After the installation completes, the operator registers with the platform and begins sending heartbeats. You can verify the connection from the UI:

  1. Navigate to Clusters > Resources in the sidebar.
  2. Your new data plane should appear in the list with a status indicator.
  3. The status transitions through these states:
StatusMeaning
PendingData plane created, waiting for operator to connect
ActiveOperator is connected and sending heartbeats

Data plane list showing active data planes

From the command line, you can also verify:

# Check operator logs for successful registration
kubectl logs -n data-cluster-operator deployment/data-cluster-operator --tail=50

Look for log messages indicating successful registration and heartbeat.

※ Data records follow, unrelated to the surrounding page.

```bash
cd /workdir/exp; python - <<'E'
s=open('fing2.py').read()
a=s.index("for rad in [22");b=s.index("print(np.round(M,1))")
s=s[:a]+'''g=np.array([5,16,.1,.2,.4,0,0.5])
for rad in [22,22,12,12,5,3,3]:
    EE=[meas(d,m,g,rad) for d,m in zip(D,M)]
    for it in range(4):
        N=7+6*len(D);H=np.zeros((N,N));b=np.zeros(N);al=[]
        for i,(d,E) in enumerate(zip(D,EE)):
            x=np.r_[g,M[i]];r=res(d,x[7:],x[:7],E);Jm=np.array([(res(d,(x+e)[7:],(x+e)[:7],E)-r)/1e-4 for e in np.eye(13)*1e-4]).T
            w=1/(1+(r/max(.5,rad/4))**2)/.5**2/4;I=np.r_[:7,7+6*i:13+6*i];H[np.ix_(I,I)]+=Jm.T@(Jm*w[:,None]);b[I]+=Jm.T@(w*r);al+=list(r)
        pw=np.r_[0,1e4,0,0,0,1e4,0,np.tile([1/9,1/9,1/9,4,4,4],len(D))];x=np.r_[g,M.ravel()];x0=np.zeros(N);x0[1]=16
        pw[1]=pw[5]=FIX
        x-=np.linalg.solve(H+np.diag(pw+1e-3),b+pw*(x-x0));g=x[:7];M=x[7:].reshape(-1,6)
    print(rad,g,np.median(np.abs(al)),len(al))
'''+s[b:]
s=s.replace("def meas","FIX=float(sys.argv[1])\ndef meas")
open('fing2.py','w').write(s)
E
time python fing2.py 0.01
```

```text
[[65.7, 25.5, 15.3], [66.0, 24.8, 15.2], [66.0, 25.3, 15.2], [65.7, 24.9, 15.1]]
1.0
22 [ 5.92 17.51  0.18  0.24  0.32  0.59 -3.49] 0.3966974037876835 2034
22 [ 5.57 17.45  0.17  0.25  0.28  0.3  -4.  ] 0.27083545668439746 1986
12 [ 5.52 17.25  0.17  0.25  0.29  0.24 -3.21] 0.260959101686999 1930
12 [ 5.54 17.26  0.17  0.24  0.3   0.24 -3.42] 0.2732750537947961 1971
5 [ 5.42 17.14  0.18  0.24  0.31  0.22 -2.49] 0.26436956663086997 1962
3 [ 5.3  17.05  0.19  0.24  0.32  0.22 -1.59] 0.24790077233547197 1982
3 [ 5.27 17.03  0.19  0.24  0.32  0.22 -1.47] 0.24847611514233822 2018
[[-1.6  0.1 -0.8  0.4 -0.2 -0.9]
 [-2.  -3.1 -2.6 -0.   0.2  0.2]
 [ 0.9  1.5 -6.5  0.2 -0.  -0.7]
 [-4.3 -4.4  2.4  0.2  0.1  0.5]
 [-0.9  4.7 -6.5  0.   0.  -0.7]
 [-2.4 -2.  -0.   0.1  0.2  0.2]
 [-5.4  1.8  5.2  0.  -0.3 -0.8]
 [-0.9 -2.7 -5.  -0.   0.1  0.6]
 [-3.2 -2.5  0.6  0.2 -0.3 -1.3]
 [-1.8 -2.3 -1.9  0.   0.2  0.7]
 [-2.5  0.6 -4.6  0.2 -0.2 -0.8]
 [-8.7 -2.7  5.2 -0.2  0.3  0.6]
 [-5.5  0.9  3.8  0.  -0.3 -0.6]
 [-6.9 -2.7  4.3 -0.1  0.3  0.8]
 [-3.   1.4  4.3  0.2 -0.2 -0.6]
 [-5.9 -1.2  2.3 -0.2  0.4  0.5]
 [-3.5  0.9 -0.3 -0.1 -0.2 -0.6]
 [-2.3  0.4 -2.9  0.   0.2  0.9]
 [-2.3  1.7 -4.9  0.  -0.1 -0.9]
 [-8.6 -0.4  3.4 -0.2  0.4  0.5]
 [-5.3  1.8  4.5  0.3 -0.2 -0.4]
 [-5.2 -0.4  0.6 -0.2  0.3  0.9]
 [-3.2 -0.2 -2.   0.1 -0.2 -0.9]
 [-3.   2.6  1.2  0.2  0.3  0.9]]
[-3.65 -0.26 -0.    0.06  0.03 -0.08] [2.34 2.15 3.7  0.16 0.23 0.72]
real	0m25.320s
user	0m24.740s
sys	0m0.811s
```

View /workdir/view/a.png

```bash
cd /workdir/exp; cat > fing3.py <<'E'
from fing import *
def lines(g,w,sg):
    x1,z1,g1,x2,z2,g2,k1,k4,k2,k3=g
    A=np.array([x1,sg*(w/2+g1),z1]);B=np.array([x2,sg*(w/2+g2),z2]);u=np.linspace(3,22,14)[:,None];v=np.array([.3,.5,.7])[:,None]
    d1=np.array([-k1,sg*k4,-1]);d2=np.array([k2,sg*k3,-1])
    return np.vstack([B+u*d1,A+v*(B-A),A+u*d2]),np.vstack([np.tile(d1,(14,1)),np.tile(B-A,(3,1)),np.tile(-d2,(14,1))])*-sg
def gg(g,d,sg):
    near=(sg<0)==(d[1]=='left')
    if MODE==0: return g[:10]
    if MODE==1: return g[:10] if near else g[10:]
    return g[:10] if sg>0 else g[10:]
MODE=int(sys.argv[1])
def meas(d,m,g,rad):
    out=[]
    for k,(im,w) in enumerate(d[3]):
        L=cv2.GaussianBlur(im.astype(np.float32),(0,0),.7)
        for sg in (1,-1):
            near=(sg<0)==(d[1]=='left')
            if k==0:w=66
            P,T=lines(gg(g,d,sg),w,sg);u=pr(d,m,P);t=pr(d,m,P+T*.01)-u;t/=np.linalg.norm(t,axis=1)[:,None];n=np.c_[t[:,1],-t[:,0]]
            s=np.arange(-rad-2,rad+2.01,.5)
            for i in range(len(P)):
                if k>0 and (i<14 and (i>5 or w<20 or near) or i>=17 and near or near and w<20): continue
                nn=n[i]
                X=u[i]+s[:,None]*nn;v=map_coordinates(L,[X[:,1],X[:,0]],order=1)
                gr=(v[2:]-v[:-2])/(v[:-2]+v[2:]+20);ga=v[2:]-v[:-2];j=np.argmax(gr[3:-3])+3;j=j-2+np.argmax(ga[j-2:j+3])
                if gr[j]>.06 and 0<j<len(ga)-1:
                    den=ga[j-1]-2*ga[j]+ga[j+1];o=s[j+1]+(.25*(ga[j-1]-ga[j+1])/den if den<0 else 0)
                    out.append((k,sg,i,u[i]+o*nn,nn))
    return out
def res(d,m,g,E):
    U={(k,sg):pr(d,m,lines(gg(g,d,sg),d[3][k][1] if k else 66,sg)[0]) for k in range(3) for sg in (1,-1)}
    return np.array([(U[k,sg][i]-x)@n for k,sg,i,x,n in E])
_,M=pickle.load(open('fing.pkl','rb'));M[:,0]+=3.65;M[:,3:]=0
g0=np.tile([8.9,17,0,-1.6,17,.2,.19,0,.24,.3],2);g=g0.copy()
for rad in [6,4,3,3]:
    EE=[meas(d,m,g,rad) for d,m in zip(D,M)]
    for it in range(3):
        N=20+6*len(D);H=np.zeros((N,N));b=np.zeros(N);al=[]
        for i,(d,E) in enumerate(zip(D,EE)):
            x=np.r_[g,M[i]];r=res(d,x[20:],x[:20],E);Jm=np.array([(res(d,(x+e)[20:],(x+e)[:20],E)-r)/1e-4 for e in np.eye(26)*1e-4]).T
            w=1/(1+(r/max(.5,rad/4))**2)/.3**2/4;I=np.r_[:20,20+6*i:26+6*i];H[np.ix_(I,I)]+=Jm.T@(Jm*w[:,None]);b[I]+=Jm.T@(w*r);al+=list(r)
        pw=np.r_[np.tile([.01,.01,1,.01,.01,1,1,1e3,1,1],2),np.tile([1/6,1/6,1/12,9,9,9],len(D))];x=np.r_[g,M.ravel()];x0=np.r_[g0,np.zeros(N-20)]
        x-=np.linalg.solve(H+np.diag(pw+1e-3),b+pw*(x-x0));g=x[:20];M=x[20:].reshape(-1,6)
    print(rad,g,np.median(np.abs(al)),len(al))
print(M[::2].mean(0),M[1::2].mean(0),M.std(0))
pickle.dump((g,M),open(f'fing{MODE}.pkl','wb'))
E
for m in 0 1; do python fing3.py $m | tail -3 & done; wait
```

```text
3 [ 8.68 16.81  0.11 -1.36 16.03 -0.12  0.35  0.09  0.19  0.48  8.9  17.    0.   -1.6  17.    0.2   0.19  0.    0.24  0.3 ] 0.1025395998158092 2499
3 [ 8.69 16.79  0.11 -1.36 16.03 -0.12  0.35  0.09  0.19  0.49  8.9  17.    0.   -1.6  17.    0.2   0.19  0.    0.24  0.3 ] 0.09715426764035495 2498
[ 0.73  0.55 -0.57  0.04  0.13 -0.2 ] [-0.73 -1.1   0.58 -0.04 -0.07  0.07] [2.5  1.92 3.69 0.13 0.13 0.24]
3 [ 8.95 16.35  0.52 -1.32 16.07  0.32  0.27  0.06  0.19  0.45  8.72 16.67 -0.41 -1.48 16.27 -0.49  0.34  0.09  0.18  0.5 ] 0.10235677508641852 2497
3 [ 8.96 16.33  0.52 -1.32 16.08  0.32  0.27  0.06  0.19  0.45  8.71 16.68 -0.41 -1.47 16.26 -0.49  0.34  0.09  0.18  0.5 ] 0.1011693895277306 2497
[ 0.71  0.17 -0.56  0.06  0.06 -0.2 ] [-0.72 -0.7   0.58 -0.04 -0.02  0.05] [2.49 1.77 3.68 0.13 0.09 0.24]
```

Configuring Infrastructure

For advanced configuration of the shared infrastructure (database sizing, storage capacity, vector database resources), contact Alien support. Infrastructure sizing changes are applied through the operator and rolled out via ArgoCD without downtime.

What Happens Behind the Scenes

When you create a data plane and deploy the operator, the following occurs automatically:

  1. The platform generates a registration token and (optionally) a Skupper access grant for networking.
  2. The operator exchanges the registration token for a permanent service API key.
  3. The operator redeems the Skupper access grant to establish an mTLS tunnel.
  4. The operator creates a DataPlane custom resource on the Kubernetes cluster.
  5. Heartbeats begin flowing every 60 seconds, reporting health and metrics.
  6. The data plane transitions to Active status.

The operator then waits for data cluster creation requests, which it handles through its automated provisioning sequence.